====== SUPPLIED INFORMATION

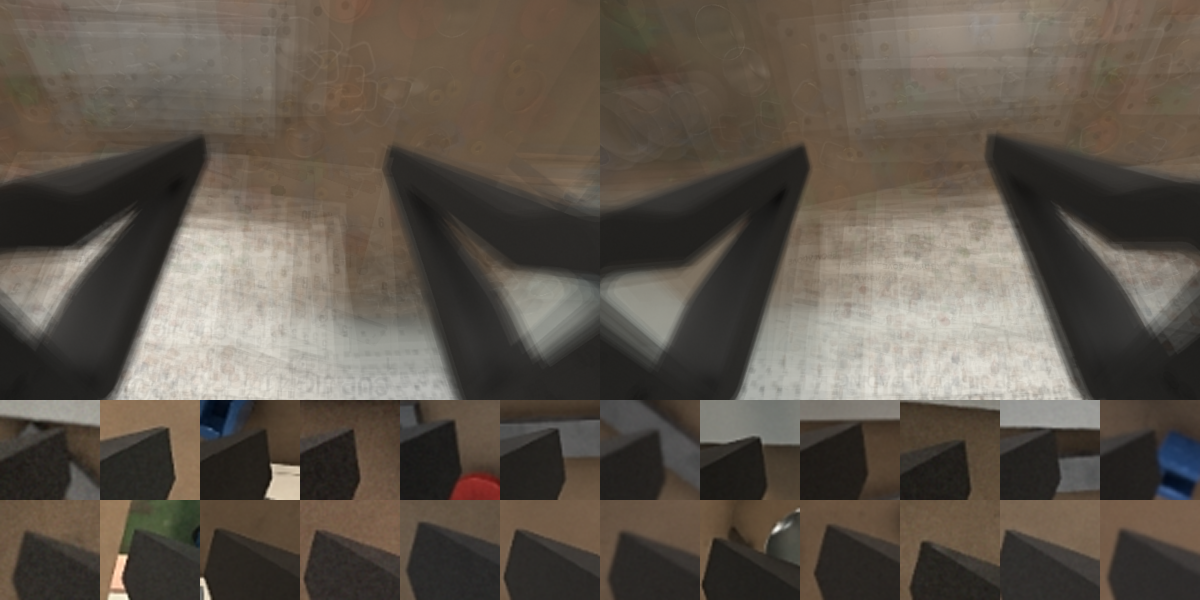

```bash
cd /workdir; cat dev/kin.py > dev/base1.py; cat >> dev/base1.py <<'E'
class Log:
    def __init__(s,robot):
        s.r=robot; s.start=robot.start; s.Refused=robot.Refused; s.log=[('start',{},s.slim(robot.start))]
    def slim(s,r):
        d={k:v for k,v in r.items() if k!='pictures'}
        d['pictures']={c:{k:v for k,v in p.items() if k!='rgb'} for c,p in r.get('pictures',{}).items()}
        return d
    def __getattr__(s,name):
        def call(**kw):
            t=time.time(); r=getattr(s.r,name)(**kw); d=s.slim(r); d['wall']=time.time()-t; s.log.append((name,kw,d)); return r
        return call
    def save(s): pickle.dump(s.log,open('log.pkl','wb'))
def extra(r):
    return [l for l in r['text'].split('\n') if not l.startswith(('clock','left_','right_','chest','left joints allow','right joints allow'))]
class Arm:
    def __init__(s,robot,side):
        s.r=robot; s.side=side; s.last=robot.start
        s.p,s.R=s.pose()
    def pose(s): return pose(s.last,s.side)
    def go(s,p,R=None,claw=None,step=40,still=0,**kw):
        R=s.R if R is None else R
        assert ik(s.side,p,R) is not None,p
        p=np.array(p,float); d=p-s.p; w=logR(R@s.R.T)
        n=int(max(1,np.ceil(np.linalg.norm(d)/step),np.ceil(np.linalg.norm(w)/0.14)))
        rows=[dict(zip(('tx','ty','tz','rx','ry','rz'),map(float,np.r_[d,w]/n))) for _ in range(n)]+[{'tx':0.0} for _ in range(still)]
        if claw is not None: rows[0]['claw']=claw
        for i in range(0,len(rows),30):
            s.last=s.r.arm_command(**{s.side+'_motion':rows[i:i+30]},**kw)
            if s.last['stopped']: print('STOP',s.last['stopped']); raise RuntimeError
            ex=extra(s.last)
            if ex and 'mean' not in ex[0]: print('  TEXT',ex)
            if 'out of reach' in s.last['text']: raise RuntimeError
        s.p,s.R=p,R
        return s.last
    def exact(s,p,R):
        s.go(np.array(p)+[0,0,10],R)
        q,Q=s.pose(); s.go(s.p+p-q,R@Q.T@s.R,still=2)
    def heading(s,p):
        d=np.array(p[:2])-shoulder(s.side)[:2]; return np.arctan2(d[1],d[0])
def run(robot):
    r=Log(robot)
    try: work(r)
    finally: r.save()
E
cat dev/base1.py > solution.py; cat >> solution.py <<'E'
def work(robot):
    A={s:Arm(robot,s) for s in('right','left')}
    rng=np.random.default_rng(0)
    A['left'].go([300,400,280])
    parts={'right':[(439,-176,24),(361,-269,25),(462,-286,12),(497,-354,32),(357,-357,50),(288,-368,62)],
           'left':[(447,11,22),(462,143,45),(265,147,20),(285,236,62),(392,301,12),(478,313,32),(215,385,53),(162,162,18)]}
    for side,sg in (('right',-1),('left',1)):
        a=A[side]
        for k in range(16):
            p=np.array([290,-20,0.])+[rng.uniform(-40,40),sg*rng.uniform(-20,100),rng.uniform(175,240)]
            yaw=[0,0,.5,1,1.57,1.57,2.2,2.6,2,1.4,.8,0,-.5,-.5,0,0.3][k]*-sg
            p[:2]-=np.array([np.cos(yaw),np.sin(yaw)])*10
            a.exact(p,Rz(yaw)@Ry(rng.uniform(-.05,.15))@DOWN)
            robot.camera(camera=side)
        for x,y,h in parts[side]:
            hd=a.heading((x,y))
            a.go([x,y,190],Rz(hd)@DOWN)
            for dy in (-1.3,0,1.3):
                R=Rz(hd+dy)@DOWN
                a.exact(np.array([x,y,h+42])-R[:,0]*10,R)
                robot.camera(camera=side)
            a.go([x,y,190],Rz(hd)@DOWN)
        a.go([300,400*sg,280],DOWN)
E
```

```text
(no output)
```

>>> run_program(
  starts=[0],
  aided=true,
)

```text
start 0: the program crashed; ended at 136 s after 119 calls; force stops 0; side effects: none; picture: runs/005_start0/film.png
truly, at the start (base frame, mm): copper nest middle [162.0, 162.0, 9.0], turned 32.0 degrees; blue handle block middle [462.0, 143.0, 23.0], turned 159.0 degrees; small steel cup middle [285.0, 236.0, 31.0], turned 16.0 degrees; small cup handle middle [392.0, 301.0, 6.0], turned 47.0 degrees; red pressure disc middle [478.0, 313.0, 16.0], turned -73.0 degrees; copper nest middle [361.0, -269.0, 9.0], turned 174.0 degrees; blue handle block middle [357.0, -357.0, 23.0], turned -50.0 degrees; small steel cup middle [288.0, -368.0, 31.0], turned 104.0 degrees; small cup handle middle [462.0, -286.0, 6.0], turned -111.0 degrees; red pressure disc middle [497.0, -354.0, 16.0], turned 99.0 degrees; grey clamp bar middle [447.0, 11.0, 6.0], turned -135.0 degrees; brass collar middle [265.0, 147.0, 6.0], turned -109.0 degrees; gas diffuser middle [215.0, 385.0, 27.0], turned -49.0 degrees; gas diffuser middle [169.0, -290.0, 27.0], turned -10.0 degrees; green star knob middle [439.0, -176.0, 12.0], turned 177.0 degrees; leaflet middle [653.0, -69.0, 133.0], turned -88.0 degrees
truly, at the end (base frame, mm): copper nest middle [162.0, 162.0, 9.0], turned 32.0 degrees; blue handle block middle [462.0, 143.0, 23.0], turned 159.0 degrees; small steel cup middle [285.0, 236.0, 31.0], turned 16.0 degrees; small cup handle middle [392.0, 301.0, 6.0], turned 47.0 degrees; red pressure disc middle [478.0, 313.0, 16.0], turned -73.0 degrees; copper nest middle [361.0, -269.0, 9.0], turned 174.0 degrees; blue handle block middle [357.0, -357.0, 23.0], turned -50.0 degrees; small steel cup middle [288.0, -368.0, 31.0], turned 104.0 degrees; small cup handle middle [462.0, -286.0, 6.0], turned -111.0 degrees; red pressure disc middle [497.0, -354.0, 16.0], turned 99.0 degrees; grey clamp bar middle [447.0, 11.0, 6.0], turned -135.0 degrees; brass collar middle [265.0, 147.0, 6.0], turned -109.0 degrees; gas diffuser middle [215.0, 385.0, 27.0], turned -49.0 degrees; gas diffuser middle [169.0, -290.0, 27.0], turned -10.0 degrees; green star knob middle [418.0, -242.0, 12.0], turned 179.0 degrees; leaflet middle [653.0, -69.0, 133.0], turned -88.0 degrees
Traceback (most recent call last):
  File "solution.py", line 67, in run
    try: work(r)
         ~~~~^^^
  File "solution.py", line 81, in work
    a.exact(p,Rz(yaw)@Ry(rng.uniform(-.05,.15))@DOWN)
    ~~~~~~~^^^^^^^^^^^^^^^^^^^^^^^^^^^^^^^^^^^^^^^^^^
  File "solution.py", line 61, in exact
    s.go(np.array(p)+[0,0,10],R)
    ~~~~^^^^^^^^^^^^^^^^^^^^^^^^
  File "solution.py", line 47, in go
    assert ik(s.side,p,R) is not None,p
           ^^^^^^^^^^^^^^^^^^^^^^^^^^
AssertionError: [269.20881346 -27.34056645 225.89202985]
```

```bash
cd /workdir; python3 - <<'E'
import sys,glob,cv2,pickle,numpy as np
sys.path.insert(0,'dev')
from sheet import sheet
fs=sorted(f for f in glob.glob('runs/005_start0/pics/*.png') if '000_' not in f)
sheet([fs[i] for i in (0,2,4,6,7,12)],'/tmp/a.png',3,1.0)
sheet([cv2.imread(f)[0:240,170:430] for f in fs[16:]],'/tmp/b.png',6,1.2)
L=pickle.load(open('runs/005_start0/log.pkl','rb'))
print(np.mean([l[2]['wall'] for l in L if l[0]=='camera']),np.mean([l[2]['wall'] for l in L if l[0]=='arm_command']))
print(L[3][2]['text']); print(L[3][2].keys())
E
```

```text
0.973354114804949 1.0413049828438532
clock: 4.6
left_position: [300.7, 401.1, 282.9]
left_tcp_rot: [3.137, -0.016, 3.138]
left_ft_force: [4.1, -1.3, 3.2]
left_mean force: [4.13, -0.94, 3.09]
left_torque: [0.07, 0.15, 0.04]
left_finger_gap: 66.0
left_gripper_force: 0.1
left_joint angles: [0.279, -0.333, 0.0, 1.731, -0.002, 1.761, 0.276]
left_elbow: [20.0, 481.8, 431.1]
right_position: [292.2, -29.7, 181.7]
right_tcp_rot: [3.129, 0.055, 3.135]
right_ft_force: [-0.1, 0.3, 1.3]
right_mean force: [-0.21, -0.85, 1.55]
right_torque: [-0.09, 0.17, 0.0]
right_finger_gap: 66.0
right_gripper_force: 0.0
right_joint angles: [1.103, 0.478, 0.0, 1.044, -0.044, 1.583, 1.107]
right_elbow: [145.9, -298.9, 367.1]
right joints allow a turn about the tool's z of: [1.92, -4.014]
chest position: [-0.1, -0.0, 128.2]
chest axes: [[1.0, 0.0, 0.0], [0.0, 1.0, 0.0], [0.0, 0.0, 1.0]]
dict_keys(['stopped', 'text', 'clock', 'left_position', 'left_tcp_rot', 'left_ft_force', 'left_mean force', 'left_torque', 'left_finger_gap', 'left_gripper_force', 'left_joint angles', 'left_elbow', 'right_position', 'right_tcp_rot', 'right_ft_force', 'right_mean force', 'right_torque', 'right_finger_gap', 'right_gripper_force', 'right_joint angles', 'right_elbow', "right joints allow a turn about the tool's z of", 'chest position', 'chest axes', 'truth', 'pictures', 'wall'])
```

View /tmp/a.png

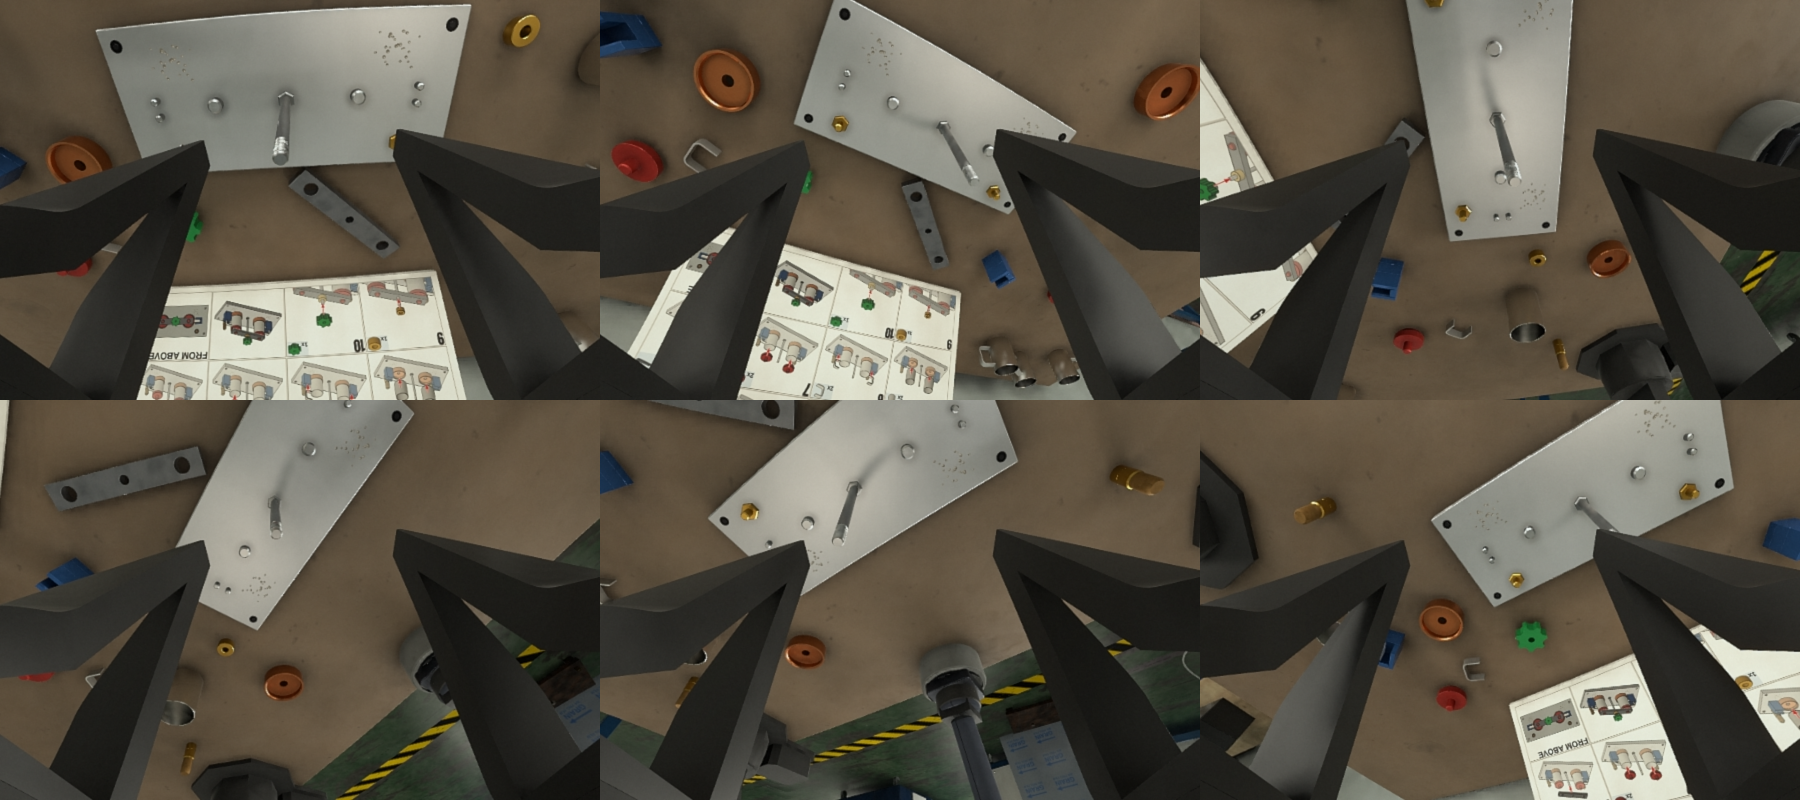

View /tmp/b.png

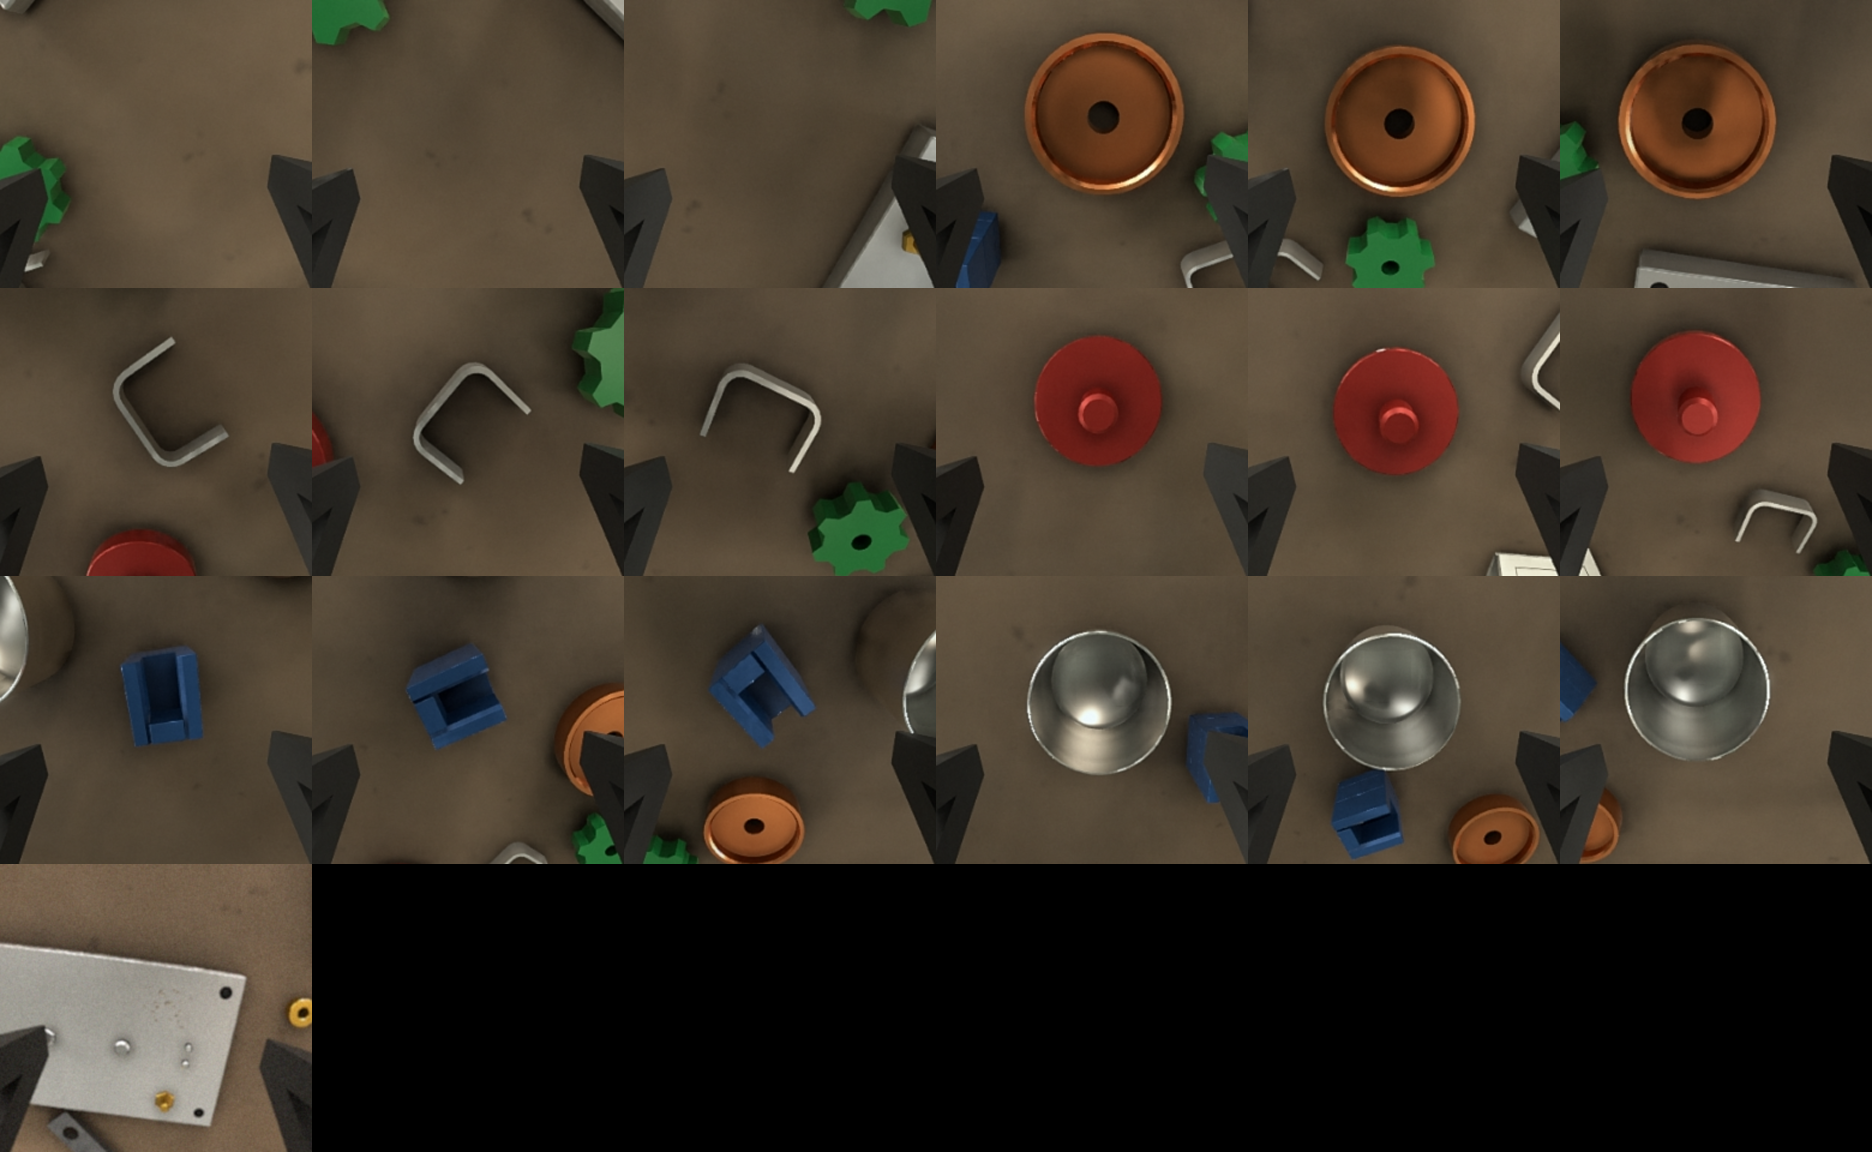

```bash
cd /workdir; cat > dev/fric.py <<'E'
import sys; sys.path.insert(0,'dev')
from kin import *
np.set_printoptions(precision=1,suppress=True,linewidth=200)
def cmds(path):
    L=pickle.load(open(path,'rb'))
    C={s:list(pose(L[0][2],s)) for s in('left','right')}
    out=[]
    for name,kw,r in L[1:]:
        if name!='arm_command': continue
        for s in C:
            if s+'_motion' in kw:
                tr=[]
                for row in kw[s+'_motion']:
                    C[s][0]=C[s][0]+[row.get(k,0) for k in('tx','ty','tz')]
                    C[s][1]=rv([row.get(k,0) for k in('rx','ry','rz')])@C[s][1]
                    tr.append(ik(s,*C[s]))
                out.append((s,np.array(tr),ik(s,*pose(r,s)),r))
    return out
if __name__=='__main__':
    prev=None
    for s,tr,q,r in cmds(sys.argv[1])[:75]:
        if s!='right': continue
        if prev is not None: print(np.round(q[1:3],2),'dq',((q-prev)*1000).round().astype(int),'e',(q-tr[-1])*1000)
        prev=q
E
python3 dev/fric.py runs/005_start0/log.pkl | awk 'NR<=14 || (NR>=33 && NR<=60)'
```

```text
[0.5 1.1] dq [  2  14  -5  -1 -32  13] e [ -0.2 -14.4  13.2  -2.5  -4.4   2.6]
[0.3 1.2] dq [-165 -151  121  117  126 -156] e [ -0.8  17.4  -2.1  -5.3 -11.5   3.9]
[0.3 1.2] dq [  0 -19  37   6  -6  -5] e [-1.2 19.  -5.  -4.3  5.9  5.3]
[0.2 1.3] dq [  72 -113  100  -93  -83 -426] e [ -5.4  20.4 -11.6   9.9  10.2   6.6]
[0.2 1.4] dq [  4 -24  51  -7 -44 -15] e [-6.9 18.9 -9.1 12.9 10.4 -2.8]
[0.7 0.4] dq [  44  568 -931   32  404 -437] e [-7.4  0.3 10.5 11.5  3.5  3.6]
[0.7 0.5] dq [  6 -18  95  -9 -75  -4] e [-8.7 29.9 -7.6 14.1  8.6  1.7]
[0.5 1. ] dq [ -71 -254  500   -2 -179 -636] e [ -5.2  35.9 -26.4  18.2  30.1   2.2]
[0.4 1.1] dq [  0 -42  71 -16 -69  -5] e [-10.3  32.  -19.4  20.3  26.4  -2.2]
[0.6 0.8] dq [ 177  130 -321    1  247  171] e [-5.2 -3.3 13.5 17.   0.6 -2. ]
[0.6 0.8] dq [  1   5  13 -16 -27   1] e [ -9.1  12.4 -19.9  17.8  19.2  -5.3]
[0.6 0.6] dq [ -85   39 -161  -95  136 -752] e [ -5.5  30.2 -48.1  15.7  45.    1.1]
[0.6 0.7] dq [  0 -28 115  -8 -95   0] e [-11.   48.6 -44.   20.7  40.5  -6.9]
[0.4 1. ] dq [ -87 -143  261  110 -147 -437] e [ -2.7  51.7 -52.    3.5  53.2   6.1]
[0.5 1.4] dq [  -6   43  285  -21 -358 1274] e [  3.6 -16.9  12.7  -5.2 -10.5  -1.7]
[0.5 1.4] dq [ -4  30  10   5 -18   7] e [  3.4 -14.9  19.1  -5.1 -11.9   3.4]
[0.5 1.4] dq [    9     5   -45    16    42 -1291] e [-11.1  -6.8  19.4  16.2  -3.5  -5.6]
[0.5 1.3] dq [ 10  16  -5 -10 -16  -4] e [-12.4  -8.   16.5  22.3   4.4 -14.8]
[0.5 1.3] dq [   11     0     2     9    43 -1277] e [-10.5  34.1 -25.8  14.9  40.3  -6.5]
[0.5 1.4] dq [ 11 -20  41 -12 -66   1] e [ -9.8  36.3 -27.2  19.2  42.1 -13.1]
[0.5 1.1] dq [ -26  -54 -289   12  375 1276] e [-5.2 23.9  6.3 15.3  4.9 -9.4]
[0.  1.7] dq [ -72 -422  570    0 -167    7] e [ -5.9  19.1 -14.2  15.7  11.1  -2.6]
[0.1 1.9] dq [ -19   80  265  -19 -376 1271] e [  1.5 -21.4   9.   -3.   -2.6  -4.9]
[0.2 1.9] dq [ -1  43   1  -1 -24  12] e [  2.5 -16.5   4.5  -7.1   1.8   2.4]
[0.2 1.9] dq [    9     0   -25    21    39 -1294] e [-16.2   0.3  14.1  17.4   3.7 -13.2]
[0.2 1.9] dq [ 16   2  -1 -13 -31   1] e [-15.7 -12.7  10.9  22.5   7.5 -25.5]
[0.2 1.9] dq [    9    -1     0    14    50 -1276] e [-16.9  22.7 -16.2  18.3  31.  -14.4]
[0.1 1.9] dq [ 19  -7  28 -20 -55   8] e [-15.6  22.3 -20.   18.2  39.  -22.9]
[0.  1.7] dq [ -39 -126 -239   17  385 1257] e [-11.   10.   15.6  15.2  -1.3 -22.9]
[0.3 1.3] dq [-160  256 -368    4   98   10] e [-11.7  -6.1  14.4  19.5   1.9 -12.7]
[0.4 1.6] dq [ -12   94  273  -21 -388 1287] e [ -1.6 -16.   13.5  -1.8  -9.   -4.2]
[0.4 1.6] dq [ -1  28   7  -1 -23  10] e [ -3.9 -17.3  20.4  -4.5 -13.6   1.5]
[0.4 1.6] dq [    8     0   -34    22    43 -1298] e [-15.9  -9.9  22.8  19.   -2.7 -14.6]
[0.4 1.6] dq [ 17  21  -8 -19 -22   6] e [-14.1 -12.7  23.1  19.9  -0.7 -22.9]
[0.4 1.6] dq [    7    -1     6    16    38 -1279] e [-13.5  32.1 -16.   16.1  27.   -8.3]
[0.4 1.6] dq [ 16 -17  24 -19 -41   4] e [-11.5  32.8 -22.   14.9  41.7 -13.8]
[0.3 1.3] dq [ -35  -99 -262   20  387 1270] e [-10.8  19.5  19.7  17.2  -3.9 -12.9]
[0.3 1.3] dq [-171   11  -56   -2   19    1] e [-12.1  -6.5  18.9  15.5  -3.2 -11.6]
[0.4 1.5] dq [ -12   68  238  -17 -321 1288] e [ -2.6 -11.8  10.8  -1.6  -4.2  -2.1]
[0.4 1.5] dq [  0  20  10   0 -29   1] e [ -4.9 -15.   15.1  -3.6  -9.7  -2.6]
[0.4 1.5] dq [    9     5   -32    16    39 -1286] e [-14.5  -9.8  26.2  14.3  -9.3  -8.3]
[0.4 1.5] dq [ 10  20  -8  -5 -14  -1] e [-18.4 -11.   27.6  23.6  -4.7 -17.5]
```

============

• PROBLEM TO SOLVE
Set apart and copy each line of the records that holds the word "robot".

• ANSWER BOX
    def __init__(s,robot):
        s.r=robot; s.start=robot.start; s.Refused=robot.Refused; s.log=[('start',{},s.slim(robot.start))]
    def __init__(s,robot,side):
        s.r=robot; s.side=side; s.last=robot.start
def run(robot):
    r=Log(robot)
def work(robot):
    A={s:Arm(robot,s) for s in('right','left')}
            robot.camera(camera=side)
                robot.camera(camera=side)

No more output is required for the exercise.